Problem
Practitioners use the term “cap rate” loosely, but there are at least six different definitions in the NCREIF query tool alone, each producing different numerical values for the same underlying market. This note explains the definitional differences and their implications for data users.
Key idea
A cap rate is the ratio of NOI to value, but the definition depends on:
- Which NOI: current quarter annualized (x4), trailing four quarters, or forward-looking pro-forma.
- Which value: appraisal value (if unsold) or transaction price (if sold).
- Weighting: equal-weighted (statistically generalizable) vs. value-weighted (portfolio-representative).
NCREIF provides six cap rate series: {equal-weighted, value-weighted} x {appraisal, transaction} x {single quarter x4, trailing 4 quarters}. Other providers (RCA, CBRE, caprate.net) use forward-looking or stabilized definitions.
Method
Descriptive comparison of the six NCREIF cap rate definitions with data visualizations showing their co-movement and differences. Key empirical observations:
- Value-weighted cap rates are ~40 bp lower than equal-weighted (larger properties in major metros have lower cap rates).
- Transaction cap rates are ~40 bp higher than appraisal cap rates.
- Four-quarter trailing NOI has lower volatility than single-quarter annualized.
- Filters applied: appraisal cap rates outside [-30%, 30%] excluded; transaction cap rates outside [2%, 14%] excluded.
Results
- All six series show the same cyclical patterns but differ in level by up to 80 bp (value-weighted appraisal being lowest, equal-weighted transaction being highest).

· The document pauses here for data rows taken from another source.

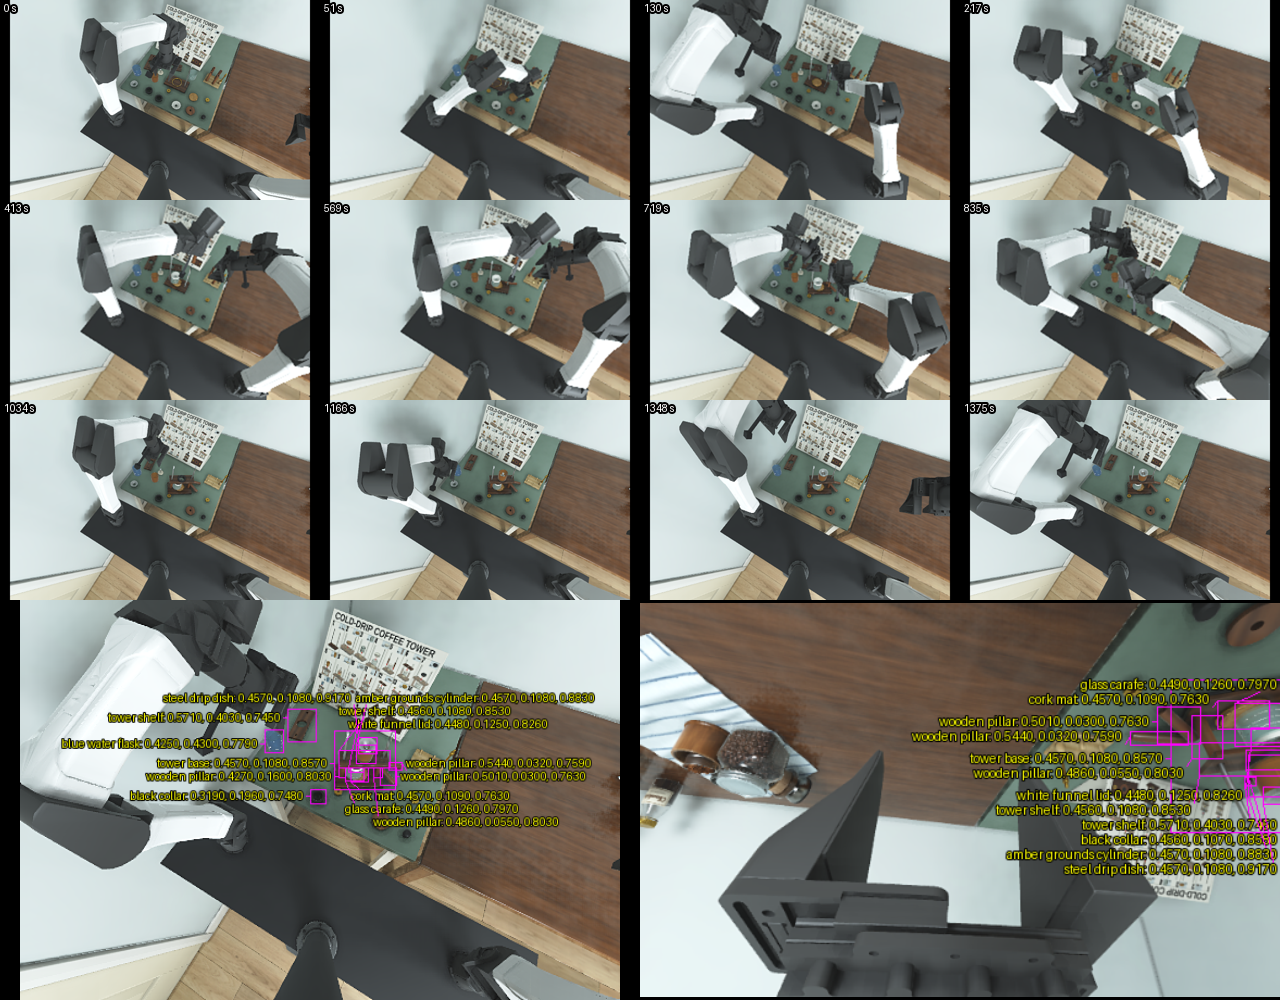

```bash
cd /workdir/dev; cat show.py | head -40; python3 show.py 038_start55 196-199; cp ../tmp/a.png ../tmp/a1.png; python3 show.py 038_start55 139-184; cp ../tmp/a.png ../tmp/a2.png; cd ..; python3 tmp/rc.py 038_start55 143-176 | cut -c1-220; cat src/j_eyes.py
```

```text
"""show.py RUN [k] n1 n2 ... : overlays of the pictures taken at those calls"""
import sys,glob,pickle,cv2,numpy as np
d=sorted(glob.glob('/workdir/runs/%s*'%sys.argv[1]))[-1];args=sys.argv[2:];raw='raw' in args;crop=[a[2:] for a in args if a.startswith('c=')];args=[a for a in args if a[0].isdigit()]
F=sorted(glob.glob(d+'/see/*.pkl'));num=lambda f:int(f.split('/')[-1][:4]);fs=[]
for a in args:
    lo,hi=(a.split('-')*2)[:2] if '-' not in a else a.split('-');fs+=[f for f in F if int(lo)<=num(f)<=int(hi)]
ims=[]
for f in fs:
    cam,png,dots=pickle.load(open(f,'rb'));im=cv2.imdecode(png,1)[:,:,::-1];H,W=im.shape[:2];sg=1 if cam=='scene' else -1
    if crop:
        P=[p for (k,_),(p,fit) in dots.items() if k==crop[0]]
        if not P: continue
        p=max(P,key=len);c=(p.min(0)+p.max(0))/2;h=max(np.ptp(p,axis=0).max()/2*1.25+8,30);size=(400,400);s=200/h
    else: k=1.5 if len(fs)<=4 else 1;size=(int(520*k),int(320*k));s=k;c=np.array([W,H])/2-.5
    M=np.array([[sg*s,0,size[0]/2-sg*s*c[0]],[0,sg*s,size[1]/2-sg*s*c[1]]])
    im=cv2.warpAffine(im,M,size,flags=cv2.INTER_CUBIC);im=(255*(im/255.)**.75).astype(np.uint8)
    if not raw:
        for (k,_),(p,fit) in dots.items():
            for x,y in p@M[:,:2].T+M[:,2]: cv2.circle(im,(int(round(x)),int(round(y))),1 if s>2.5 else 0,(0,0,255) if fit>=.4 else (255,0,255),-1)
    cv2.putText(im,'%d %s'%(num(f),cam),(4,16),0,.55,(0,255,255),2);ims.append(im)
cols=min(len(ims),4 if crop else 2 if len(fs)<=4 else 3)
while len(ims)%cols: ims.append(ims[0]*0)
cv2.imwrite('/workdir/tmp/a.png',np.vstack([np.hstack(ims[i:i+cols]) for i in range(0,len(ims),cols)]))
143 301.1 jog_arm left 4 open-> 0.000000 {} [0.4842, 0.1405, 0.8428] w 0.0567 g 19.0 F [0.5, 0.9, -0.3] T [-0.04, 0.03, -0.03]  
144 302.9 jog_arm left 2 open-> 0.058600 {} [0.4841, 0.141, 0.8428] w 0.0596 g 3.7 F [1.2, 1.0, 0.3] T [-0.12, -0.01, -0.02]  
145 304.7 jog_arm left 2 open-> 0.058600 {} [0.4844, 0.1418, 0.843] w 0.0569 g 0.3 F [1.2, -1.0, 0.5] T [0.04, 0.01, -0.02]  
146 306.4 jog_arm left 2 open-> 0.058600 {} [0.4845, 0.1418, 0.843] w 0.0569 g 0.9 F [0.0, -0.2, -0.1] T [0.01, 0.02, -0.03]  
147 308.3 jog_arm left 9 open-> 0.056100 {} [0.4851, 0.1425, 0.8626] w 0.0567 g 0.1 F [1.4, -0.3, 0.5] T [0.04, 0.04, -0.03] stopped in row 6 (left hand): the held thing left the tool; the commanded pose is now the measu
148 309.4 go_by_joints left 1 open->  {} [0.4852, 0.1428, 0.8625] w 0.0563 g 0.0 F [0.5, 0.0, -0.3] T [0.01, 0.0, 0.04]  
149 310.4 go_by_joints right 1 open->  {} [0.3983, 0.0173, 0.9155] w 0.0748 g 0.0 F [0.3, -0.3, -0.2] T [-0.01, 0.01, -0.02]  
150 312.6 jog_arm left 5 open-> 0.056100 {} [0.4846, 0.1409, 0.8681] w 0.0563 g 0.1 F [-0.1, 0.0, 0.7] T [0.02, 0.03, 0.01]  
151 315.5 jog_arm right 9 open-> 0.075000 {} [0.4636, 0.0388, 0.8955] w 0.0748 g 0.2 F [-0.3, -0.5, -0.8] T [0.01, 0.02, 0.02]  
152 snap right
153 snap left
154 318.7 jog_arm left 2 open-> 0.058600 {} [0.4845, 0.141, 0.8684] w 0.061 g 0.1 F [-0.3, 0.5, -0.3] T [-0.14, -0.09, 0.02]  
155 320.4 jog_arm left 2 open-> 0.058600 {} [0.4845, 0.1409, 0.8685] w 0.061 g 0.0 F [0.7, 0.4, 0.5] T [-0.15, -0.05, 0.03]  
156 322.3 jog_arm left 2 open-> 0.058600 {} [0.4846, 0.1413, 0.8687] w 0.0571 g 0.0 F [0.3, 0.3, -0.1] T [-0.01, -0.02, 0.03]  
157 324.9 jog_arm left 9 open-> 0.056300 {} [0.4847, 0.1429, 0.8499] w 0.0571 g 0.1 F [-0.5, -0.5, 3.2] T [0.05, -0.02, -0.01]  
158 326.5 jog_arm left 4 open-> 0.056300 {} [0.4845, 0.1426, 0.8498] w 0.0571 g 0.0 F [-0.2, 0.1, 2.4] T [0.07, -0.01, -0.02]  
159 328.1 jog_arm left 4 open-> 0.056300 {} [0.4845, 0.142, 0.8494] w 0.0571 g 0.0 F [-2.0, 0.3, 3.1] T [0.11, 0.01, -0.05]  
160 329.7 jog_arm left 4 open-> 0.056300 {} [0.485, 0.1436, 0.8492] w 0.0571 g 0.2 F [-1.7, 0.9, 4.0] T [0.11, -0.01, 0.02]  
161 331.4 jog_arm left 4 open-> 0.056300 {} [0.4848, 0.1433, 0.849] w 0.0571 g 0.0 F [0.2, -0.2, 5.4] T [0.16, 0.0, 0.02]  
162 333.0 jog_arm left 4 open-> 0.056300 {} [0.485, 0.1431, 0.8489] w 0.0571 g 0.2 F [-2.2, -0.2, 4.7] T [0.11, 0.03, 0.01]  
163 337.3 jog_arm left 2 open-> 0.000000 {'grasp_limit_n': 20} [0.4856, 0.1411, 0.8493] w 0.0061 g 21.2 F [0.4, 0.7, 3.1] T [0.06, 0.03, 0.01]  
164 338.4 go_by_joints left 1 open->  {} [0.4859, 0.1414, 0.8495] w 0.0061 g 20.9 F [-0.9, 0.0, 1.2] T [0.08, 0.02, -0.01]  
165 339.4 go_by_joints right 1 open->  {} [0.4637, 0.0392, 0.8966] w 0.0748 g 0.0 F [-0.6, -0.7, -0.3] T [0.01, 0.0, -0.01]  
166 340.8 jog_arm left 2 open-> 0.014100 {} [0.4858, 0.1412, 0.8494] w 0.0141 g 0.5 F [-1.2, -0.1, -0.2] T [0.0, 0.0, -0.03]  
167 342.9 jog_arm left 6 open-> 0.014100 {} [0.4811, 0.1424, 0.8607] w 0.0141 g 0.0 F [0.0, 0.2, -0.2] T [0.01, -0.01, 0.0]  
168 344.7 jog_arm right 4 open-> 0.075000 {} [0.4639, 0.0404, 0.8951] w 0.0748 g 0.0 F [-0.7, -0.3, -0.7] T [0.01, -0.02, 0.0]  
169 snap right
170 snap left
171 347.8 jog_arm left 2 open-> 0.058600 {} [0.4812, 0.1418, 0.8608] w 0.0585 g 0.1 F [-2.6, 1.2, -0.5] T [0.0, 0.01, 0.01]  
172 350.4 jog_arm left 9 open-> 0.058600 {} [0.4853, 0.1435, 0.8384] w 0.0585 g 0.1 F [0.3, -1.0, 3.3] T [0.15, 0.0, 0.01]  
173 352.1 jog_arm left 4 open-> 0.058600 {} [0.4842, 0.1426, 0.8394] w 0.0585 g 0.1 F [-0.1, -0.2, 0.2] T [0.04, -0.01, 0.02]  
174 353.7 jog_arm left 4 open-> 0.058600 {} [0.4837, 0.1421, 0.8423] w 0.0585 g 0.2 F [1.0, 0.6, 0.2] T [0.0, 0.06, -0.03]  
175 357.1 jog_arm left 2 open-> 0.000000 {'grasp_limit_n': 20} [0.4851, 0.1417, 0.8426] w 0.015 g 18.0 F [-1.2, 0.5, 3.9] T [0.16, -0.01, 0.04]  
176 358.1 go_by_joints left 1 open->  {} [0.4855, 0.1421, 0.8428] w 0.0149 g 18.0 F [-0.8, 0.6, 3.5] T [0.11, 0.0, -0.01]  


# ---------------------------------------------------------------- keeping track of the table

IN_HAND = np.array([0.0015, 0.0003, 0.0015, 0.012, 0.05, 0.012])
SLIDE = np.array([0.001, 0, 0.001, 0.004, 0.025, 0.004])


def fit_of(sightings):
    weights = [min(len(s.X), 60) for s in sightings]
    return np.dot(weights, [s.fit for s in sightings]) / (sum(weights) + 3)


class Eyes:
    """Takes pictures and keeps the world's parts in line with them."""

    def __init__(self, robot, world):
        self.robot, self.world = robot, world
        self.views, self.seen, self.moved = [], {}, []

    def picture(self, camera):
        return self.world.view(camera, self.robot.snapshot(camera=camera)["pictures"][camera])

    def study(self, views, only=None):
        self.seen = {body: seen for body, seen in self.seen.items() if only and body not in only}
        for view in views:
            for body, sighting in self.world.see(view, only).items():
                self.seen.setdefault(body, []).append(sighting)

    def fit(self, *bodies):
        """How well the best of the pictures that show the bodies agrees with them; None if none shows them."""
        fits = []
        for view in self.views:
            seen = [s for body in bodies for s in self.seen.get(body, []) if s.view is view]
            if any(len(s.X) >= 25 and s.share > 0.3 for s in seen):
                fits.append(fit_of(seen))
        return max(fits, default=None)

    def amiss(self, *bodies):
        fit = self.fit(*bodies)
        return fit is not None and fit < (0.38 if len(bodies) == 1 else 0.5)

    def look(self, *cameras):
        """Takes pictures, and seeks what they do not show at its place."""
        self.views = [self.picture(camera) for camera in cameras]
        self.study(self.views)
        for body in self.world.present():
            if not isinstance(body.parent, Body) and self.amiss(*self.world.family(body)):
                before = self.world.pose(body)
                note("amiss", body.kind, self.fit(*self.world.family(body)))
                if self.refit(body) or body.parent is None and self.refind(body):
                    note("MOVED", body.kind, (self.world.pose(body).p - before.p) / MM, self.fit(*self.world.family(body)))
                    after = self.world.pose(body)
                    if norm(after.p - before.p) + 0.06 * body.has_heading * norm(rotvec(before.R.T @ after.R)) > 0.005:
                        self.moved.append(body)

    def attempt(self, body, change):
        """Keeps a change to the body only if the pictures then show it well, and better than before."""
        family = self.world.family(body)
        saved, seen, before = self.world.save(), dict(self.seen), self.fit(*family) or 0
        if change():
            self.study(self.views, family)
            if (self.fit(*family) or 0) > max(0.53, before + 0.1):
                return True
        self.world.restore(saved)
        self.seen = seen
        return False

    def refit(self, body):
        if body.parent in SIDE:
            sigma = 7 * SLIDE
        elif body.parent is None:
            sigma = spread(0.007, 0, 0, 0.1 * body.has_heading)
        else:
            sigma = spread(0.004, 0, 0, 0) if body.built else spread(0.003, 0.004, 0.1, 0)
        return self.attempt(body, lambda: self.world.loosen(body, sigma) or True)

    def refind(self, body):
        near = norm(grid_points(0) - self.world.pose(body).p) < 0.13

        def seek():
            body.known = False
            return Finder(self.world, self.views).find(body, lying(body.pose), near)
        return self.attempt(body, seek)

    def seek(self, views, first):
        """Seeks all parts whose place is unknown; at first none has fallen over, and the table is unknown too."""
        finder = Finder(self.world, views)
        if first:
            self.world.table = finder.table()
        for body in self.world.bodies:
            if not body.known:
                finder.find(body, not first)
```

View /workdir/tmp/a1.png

- The value-weighted appraisal series has the lowest standard deviation.
- The gap between equal- and value-weighted series shows cyclicality depending on the CRE cycle position.
- Cap rates are distinct from yields: yields account for capital expenditures, tenant improvements, and leasing commissions not included in NOI, making yields lower than cap rates.
Limitations
- NCREIF cap rates use trailing (historical) NOI, while the theoretically correct definition is forward-looking expected NOI.

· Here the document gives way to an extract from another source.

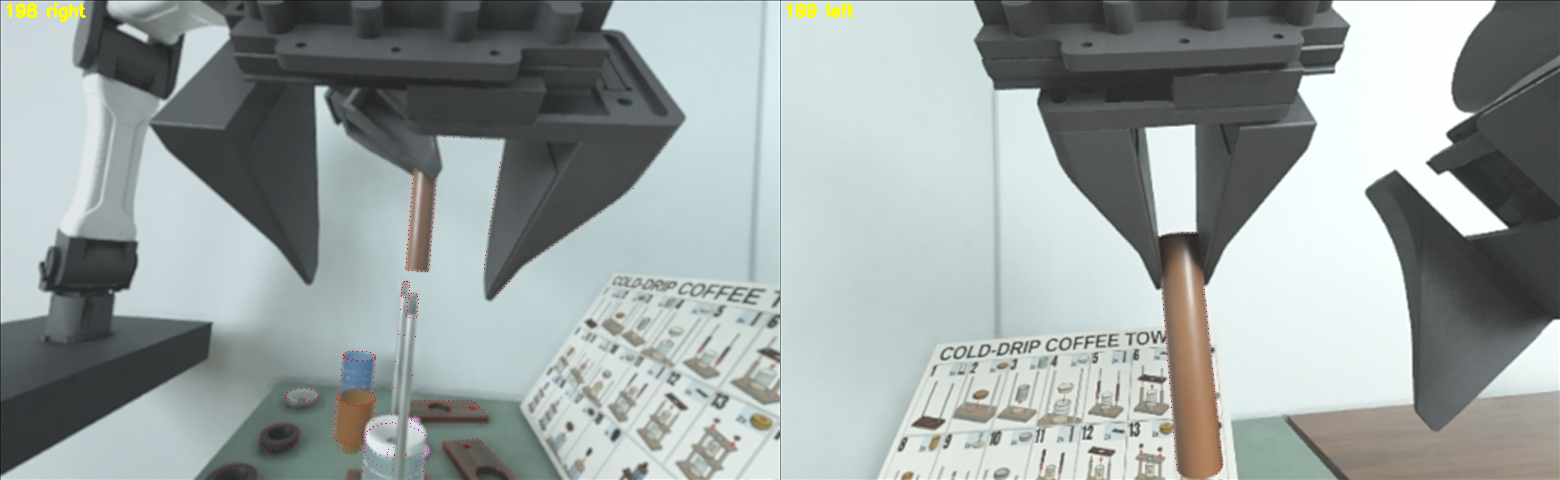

- At the metro or property-type level, smaller samples introduce noise that may require 4-quarter moving averages.
- Negative quarterly NOI (an accounting artifact) creates occasional negative cap rates, which are filtered out.
Open questions
- How much does the trailing vs. forward-looking NOI difference matter for empirical asset pricing models that assume forward-looking cap rates (like the dynamic Gordon model)?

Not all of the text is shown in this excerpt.